A U.S. District Court drew a hard line in a copyright fight that should land with working photographers: claiming that AI could have made something similar is not the same as proving a right to copy a real photo. In the dispute, a photographer sued a blogger for using an image without permission or a license, and the blogger tried to argue that an AI tool could have generated the same kind of picture, so the work did not deserve copyright protection. The court rejected that logic outright.

That matters because it shifts the argument back to the thing photographers have always had to prove and protect: authorship, ownership, and permission. The court did not accept a fantasy version of the workflow, where a defendant imagines an AI-generated alternative and uses that hypothetical to wash away the actual act of infringement. The central question remained whether the blogger copied a protected photograph without authorization. That is the line copyright law cares about, and the court said the presence of generative tools does not erase it.
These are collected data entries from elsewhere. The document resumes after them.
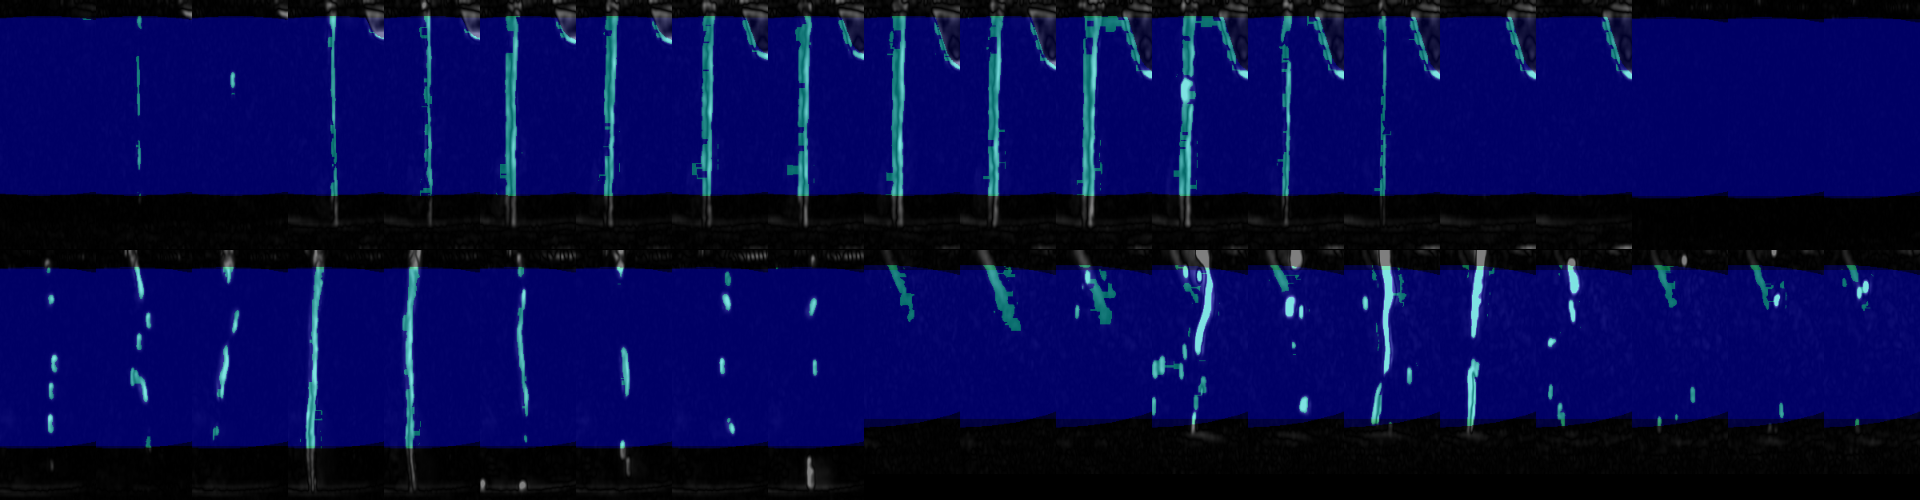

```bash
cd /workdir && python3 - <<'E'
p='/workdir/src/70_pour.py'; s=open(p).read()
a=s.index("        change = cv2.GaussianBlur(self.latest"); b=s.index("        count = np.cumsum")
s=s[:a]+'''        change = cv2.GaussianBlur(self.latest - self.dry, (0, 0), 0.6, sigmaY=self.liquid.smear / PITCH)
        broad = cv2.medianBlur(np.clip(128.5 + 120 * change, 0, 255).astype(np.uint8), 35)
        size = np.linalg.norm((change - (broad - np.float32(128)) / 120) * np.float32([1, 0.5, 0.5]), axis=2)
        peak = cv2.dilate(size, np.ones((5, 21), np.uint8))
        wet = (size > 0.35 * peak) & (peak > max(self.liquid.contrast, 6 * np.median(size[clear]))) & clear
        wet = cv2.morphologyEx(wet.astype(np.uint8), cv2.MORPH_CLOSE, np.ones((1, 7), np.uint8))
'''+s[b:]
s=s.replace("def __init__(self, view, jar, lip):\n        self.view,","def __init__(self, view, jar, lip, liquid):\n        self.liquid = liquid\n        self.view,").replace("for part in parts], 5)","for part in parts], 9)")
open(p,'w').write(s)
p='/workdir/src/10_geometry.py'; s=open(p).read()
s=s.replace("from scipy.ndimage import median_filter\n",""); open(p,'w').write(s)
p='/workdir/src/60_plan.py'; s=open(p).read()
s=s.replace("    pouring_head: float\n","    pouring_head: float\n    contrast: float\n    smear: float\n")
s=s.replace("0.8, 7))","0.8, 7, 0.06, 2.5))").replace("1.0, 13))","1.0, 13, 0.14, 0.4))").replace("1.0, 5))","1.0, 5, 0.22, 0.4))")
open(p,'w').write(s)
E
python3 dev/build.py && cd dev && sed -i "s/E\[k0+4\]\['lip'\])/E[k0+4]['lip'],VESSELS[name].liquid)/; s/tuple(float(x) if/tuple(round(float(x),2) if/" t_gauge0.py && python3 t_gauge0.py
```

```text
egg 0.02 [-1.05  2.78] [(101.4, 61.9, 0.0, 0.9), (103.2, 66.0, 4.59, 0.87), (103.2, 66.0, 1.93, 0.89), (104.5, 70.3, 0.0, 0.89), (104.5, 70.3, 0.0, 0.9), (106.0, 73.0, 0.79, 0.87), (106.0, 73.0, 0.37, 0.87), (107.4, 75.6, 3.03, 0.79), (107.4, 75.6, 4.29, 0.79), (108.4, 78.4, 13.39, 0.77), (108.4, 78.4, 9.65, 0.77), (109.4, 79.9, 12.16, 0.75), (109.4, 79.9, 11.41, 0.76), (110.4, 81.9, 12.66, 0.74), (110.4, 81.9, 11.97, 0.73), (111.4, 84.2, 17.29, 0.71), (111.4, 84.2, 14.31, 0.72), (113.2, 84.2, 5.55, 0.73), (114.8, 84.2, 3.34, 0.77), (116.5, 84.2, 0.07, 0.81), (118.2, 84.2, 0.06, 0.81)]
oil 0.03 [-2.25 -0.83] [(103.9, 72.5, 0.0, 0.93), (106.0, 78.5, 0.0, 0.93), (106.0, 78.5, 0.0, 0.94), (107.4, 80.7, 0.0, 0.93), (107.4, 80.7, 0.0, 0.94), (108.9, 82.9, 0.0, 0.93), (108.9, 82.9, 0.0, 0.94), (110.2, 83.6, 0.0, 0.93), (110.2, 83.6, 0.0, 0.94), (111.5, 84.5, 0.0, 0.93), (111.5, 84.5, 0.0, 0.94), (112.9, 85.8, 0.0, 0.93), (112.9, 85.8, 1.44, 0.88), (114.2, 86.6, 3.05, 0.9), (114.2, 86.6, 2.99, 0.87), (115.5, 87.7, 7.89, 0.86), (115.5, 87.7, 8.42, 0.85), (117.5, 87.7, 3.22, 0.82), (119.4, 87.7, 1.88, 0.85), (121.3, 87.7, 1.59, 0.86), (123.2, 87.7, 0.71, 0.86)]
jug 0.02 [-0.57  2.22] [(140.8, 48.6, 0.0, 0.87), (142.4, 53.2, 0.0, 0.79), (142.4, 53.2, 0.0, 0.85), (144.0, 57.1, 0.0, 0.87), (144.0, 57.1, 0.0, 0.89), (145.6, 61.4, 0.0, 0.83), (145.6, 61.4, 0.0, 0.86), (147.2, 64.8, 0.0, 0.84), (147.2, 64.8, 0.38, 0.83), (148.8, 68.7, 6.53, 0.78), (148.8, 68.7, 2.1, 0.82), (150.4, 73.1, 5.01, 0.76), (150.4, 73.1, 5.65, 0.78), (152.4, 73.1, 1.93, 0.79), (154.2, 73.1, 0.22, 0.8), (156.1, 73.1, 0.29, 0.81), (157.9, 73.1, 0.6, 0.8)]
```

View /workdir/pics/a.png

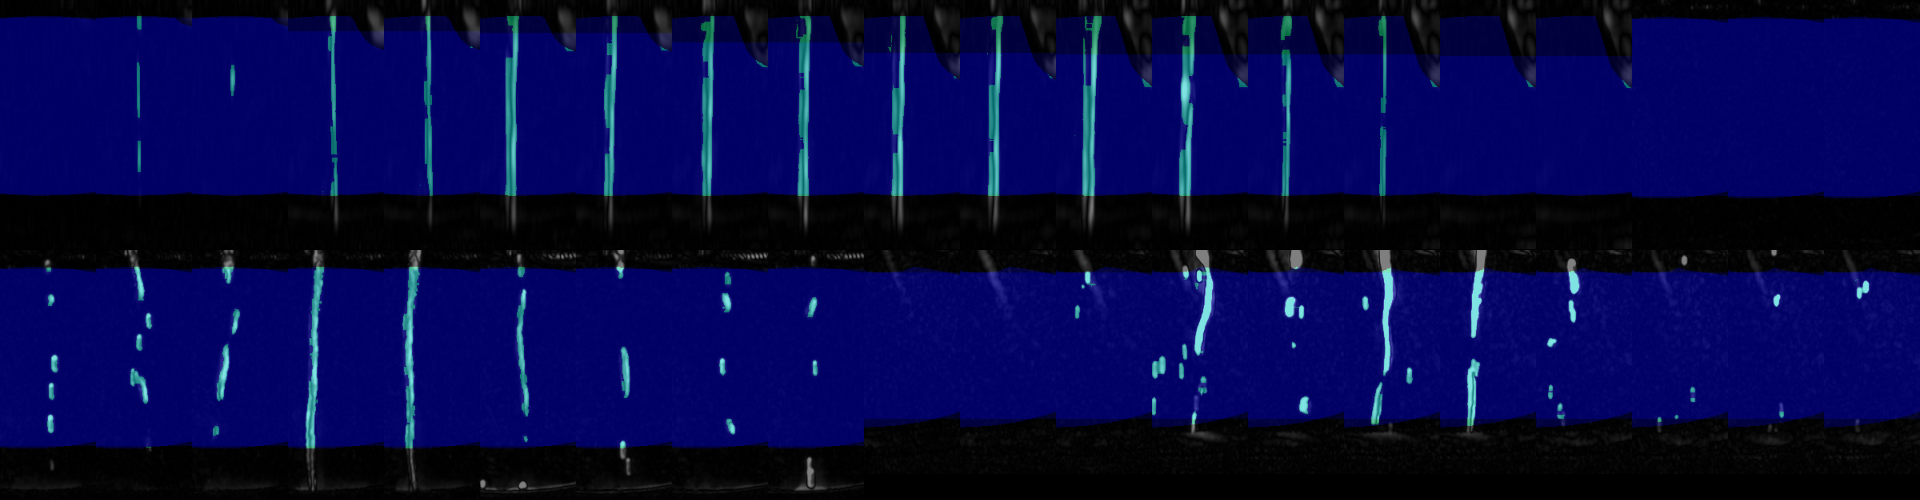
California lawyer Rob Freund said the defense would have been damaging to copyright law if it had succeeded, because it would let defendants dodge liability by pointing to something they might have created instead. For photographers, that warning is practical, not abstract. The ruling reinforces that licensing still matters, documentation still matters, and the paper trail around a photo still has real legal weight when a stolen image ends up in a dispute.

AI-generated illustration
AI-generated illustration

It also lands in a media climate where AI language is increasingly used as both a legal and rhetorical shield. The case makes clear that AI is not a magic undo button for infringement. If someone lifts a photograph first and only later says an AI system could have made something close, that does not erase the original copying or the need to answer for it. For photographers trying to protect their work in 2026, the court’s message was blunt: a plausible machine-made imitation does not nullify a real, protected image.